This is my point of view, I am not taking sides, nor using McIntosh/others info/views. This is my own thought process.
It's not that they're trash, it's all given by the amount of current flowing through the wire. It has to deal with the specific heat of the material, and the resistance of it.

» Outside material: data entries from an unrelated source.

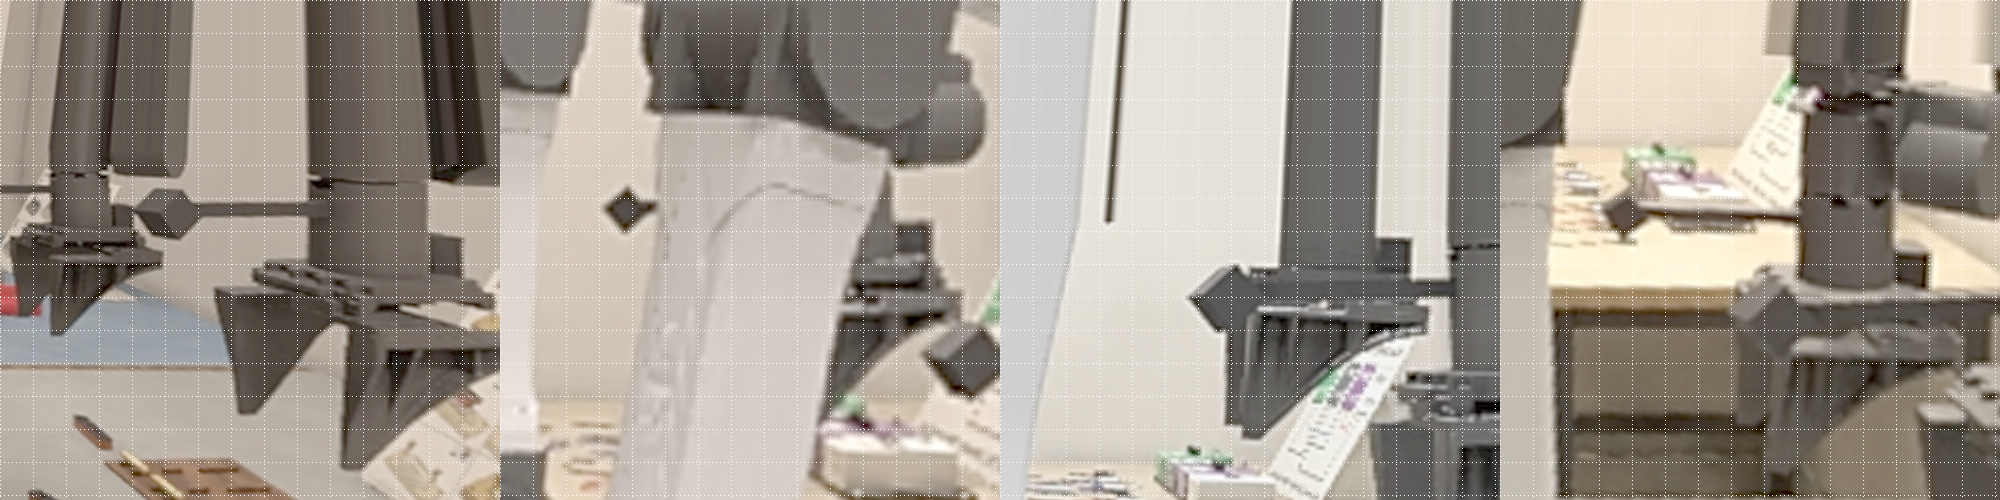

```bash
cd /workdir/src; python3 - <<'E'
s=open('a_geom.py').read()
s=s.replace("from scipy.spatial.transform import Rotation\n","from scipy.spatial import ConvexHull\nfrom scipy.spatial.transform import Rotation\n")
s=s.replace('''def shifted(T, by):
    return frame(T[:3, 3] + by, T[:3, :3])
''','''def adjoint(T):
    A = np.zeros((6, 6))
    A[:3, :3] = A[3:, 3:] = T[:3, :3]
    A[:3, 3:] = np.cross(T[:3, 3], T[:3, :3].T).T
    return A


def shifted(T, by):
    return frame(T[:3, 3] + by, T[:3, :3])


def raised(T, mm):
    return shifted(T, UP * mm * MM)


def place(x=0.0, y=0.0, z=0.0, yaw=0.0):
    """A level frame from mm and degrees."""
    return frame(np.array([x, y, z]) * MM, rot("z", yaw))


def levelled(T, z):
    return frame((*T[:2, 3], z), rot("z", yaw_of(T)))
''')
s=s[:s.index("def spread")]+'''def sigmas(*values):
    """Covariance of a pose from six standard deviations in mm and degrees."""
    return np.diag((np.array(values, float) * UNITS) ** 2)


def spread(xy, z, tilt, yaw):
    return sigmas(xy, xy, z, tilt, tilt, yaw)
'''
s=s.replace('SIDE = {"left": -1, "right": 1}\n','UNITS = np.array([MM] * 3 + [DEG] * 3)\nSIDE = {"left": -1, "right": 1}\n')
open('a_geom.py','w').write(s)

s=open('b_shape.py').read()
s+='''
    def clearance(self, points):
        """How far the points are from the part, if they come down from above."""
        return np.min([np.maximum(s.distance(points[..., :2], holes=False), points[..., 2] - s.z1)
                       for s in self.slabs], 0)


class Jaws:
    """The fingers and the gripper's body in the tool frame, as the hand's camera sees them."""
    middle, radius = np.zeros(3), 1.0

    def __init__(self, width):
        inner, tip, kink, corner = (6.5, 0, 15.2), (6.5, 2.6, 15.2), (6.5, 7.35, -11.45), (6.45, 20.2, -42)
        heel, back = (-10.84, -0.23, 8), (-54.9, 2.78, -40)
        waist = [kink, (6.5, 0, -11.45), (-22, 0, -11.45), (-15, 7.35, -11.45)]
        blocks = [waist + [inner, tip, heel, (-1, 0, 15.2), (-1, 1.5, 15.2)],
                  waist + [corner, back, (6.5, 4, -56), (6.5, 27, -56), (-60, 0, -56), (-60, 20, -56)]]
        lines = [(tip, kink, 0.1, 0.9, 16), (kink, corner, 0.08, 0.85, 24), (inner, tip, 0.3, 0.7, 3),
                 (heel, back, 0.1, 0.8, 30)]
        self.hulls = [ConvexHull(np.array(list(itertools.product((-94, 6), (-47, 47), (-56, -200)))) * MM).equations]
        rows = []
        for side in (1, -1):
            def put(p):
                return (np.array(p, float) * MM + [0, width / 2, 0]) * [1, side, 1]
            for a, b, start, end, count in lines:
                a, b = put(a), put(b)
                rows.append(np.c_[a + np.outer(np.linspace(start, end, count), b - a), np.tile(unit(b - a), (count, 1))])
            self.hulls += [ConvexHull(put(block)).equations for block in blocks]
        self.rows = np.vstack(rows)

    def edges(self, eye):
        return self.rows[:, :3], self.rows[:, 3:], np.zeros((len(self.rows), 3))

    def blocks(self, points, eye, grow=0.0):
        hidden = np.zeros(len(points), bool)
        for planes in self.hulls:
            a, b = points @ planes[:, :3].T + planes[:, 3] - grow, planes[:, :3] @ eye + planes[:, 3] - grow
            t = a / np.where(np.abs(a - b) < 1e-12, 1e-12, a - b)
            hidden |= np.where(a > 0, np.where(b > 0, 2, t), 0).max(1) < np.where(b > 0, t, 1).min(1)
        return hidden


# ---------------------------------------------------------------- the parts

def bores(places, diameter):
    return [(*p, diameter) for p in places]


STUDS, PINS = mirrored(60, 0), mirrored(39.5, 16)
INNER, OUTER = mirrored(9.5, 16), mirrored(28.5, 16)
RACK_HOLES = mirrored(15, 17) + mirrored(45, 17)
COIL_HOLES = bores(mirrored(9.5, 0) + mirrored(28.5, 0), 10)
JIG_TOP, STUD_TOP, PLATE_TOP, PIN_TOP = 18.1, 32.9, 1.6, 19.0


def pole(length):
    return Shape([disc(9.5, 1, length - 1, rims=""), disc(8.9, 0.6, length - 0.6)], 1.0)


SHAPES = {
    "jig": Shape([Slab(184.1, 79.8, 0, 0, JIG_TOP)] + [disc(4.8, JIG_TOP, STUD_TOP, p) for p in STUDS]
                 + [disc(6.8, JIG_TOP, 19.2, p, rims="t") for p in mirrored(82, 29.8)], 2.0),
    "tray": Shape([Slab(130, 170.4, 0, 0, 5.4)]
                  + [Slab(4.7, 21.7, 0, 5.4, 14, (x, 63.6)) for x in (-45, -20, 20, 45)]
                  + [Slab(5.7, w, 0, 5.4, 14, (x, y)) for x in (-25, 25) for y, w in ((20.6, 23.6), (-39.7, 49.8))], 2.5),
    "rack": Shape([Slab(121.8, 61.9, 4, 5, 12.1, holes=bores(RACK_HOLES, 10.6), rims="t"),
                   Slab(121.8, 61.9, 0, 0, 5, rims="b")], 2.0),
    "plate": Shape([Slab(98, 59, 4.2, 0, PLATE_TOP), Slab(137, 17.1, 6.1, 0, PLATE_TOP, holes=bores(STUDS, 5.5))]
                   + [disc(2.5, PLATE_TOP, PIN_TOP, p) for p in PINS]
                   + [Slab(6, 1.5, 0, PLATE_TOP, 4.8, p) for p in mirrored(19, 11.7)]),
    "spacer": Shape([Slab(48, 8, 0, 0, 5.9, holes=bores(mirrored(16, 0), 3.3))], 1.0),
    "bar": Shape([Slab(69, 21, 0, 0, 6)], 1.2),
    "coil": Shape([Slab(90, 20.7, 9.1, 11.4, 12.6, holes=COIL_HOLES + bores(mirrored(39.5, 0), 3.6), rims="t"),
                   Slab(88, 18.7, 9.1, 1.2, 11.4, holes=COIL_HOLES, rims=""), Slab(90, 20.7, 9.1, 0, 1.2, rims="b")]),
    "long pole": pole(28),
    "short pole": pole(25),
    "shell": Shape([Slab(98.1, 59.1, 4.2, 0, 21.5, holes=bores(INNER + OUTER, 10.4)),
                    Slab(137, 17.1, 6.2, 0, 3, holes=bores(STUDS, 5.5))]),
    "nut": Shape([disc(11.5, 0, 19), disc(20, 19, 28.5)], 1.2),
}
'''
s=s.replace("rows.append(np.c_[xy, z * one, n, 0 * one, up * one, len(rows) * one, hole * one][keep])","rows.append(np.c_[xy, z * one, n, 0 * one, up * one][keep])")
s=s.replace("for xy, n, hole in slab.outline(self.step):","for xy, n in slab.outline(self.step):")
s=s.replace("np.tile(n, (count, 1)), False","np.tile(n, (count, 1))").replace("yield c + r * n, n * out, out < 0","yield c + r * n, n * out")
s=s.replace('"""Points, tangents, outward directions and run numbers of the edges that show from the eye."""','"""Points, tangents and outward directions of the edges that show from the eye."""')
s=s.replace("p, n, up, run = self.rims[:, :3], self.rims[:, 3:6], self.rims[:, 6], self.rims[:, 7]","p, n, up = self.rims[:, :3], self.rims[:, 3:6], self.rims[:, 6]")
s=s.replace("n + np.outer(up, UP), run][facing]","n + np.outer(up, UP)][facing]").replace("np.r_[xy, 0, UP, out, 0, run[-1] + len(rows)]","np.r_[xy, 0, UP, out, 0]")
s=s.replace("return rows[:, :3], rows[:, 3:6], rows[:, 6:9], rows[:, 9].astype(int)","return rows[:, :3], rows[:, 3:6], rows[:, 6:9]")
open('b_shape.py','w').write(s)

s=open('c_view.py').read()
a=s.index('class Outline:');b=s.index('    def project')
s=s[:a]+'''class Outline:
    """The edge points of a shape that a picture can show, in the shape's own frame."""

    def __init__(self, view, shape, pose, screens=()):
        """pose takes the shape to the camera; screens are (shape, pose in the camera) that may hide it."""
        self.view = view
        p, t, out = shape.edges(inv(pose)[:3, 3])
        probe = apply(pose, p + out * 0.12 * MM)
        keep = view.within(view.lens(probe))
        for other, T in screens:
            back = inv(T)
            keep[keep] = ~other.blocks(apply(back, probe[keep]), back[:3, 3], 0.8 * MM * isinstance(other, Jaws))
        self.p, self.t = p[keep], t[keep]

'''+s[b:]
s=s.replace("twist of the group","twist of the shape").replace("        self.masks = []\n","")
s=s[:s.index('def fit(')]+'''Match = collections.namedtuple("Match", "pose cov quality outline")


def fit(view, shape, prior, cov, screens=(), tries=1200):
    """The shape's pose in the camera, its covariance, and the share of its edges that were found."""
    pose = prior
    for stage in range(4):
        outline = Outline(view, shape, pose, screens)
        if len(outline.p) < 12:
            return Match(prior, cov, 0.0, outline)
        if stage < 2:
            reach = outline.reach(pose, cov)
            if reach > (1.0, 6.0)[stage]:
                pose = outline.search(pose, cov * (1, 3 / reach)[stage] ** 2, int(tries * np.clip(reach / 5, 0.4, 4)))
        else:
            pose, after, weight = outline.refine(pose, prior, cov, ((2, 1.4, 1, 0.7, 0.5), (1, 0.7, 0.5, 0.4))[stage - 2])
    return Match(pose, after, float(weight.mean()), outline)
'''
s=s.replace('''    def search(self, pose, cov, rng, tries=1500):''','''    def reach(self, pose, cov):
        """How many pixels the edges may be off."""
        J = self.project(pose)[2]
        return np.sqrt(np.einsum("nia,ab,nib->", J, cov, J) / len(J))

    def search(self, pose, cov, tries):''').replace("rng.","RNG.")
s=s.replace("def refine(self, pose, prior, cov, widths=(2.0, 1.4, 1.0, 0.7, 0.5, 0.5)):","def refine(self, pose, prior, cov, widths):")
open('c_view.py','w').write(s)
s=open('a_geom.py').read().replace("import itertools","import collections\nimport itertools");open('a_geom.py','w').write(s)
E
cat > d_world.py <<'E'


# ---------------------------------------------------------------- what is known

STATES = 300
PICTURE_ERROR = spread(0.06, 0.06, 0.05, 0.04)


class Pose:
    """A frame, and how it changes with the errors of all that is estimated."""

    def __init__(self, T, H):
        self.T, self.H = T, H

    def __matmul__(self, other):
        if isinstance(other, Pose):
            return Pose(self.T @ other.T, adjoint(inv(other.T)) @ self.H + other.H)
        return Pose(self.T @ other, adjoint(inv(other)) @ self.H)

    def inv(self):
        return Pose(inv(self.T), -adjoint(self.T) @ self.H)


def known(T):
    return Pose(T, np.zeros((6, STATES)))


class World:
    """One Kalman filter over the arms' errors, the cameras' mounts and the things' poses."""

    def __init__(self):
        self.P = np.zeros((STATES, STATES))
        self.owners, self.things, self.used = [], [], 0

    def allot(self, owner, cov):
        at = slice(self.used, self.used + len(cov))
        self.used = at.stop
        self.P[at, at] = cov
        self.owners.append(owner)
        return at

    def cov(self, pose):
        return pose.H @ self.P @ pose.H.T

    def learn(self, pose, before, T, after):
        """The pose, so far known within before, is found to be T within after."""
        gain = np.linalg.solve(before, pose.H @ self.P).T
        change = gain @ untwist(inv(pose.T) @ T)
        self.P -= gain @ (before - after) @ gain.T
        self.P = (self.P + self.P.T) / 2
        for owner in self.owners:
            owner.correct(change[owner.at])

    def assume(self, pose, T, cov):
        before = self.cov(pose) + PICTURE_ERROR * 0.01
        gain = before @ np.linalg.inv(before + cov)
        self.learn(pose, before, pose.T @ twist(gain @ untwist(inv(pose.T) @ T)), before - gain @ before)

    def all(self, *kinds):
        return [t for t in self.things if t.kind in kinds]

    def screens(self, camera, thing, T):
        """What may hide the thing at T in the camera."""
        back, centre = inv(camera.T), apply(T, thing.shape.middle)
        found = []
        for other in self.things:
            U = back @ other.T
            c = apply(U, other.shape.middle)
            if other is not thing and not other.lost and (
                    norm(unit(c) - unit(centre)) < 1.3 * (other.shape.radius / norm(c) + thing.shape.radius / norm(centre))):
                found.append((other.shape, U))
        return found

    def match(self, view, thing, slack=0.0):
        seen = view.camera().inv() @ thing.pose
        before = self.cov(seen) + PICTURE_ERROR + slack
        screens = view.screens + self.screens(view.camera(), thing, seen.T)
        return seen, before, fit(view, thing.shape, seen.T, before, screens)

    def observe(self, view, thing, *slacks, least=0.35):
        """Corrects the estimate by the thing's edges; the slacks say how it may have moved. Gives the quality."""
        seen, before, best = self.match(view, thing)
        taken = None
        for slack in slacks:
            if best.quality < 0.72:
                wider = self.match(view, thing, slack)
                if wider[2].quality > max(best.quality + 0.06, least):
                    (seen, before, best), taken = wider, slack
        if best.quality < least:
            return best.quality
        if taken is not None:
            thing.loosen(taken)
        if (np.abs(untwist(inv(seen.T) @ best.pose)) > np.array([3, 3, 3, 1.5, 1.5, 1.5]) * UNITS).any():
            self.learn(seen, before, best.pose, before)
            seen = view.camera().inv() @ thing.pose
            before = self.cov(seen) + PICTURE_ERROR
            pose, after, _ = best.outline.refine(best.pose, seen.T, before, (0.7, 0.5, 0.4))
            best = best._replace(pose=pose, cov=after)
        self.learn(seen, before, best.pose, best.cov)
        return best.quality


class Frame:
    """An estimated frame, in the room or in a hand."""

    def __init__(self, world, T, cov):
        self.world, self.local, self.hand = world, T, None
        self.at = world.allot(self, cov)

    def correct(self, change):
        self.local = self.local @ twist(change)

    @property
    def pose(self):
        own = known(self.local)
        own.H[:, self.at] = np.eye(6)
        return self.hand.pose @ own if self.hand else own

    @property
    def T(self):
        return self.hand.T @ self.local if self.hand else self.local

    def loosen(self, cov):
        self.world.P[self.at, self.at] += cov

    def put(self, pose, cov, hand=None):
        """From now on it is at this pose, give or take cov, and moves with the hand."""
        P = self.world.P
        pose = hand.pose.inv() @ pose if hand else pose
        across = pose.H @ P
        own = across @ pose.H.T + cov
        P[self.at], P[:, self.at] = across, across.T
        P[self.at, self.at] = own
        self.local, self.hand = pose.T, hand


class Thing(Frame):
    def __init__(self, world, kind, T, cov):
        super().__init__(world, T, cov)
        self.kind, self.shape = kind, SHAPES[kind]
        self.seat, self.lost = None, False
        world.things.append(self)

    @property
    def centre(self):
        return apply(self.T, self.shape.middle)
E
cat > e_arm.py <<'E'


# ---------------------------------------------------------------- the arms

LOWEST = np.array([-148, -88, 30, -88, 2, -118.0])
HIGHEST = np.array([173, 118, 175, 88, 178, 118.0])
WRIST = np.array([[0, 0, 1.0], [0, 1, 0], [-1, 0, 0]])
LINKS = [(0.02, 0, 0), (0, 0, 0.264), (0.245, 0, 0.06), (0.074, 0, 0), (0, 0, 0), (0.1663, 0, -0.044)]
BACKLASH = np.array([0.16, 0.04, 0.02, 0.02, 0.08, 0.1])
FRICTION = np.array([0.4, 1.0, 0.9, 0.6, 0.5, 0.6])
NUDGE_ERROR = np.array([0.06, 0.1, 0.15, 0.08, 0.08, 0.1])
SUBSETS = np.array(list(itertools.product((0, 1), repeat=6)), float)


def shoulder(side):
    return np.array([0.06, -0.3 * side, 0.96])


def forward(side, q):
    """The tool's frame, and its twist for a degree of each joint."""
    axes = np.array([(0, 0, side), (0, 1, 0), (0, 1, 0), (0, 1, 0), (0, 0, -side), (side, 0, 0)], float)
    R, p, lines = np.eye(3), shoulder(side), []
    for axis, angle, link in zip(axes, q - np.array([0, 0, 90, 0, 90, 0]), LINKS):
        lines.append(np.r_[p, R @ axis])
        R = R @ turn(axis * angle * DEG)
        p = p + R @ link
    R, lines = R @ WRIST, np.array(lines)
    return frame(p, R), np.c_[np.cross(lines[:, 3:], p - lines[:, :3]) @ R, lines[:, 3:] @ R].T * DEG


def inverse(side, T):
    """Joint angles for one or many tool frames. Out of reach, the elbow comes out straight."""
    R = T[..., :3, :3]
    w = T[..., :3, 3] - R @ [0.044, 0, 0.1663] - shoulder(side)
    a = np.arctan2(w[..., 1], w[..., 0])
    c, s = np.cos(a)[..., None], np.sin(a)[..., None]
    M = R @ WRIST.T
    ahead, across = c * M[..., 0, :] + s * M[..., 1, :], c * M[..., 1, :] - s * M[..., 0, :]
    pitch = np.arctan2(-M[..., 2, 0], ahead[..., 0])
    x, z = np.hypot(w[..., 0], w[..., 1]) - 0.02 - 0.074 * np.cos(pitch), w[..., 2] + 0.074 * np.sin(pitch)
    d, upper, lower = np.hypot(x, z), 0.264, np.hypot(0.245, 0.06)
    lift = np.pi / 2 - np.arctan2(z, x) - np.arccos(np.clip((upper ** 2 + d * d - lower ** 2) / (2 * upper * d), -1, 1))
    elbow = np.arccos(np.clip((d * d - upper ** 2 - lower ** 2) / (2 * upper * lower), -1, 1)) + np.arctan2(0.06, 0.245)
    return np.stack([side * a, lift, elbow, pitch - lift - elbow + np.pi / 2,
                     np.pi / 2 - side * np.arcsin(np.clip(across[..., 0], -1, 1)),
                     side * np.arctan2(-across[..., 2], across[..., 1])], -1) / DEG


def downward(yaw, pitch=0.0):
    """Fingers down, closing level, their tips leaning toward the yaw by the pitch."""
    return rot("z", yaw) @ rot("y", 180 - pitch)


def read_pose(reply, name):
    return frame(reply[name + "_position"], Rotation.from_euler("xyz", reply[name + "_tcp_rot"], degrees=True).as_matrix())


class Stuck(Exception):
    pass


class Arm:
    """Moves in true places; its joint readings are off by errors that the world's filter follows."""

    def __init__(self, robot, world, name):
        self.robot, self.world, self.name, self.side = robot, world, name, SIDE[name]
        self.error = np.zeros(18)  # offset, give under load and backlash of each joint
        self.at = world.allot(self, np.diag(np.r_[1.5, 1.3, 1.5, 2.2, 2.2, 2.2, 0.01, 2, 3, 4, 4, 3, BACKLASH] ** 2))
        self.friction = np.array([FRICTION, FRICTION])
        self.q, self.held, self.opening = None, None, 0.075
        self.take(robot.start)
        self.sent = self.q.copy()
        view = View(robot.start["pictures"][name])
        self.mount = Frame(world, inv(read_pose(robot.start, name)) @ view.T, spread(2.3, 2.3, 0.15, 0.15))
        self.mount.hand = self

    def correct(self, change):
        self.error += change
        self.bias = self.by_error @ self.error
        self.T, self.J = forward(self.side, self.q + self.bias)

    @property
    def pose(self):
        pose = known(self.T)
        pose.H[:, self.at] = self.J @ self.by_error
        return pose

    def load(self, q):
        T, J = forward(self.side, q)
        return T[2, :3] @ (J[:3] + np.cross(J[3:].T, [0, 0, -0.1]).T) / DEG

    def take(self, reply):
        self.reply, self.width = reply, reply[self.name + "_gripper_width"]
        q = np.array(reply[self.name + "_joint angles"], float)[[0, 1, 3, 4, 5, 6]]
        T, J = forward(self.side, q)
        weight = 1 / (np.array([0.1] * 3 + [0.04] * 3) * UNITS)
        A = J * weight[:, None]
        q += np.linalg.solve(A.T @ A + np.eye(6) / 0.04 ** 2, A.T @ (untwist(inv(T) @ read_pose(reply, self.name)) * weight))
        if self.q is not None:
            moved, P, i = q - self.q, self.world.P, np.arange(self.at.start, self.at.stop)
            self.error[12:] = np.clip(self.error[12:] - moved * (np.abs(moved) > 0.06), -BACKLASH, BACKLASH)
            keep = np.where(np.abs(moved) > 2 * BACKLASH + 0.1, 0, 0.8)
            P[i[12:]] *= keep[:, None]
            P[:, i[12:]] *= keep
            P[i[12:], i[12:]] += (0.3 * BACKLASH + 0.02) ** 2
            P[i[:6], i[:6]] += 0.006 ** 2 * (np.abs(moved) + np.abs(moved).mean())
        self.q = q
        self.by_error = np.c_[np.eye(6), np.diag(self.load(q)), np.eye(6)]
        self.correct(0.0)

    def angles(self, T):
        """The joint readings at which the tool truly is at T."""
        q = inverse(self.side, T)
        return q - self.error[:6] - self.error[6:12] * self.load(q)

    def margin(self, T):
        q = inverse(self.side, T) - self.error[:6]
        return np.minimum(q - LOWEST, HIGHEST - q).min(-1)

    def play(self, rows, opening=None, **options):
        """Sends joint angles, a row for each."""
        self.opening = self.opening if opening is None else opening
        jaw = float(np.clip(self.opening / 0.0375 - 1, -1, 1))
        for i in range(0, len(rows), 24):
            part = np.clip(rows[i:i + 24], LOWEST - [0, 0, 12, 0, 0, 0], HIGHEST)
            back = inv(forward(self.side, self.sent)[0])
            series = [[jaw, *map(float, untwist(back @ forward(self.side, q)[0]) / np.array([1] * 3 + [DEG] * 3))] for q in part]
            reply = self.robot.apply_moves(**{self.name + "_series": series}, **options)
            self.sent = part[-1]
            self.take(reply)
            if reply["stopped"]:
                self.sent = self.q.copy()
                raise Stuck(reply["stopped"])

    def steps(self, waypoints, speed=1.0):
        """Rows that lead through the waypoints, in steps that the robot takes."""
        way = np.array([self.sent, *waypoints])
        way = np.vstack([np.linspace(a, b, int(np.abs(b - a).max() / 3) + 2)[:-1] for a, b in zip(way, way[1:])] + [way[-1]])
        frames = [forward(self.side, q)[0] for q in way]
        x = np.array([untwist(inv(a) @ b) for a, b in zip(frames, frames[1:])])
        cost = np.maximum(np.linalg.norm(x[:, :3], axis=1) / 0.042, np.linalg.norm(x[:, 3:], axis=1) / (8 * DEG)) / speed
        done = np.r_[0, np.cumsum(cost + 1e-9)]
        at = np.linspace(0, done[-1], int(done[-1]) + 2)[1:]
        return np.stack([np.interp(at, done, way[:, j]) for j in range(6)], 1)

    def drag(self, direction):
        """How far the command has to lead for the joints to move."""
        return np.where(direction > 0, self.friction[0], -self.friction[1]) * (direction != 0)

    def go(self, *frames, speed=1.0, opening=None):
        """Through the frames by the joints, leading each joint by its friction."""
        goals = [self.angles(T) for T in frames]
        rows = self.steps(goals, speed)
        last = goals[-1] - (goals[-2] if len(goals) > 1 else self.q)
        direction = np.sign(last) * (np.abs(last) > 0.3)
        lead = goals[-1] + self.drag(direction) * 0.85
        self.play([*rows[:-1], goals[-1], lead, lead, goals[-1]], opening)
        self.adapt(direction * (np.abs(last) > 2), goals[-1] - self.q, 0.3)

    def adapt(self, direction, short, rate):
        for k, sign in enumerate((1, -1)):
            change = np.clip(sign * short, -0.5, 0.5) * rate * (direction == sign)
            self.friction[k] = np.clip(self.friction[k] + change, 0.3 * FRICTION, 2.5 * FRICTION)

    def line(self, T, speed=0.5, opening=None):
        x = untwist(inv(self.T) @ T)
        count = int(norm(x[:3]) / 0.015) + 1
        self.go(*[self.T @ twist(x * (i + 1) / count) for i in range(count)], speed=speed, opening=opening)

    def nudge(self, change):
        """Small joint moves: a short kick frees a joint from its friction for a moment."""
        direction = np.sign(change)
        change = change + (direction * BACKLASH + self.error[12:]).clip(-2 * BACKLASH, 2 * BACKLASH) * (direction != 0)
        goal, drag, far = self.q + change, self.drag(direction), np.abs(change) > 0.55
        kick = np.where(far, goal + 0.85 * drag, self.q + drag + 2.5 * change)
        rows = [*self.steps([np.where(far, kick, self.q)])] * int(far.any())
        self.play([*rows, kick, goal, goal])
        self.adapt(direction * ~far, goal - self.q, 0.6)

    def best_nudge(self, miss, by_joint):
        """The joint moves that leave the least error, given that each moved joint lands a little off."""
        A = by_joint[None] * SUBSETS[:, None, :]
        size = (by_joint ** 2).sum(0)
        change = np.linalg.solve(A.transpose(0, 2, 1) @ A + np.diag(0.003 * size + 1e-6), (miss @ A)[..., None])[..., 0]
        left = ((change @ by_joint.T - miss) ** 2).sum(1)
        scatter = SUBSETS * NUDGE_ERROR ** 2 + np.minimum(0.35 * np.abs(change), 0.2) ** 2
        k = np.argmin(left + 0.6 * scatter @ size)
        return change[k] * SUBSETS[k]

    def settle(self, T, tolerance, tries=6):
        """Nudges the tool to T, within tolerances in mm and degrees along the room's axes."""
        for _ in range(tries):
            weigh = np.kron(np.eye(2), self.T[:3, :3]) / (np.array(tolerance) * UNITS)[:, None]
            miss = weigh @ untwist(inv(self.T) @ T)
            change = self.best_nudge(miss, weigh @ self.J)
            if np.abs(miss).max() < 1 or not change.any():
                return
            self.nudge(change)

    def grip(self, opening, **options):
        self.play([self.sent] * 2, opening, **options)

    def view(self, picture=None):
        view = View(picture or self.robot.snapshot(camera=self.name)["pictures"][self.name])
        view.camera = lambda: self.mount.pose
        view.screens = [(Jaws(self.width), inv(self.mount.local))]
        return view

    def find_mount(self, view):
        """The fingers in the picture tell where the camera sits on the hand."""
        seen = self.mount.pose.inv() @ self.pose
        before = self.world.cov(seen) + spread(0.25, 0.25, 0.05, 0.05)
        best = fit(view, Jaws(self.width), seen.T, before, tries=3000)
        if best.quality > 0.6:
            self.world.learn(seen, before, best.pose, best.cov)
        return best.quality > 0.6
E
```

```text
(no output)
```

Let's go with his specific situations that he pointed out: 300A@20' and 800A@5'
First we find the overall resistance of the wire:
0.09827ohms/kfeet
This divided by 1000 gives ohms per foot. (Or just add 3 0s after the decimal point.)
.00009827ohms/foot
This multiplied by 20 gives us the resistance of the wire.
0.0019654ohms
Now, plug this into ohms law to determine how many watts this wire dissipates, just the same as viewing it as a resistor. (I^2)*R=P
(300*300)0.0019654=176.886W
At the same time, lets plug this in to calculate the voltage drop across the resistor. I*R=E
300*0.0019654=0.58962V | This drops about .6V, it is not really relevant to the rest of what I'm saying, but it does drop ~.6V
Now that we know how many watts it dissipates, we still cannot calculate how much it will heat the wire. We have to find the mass of the wire.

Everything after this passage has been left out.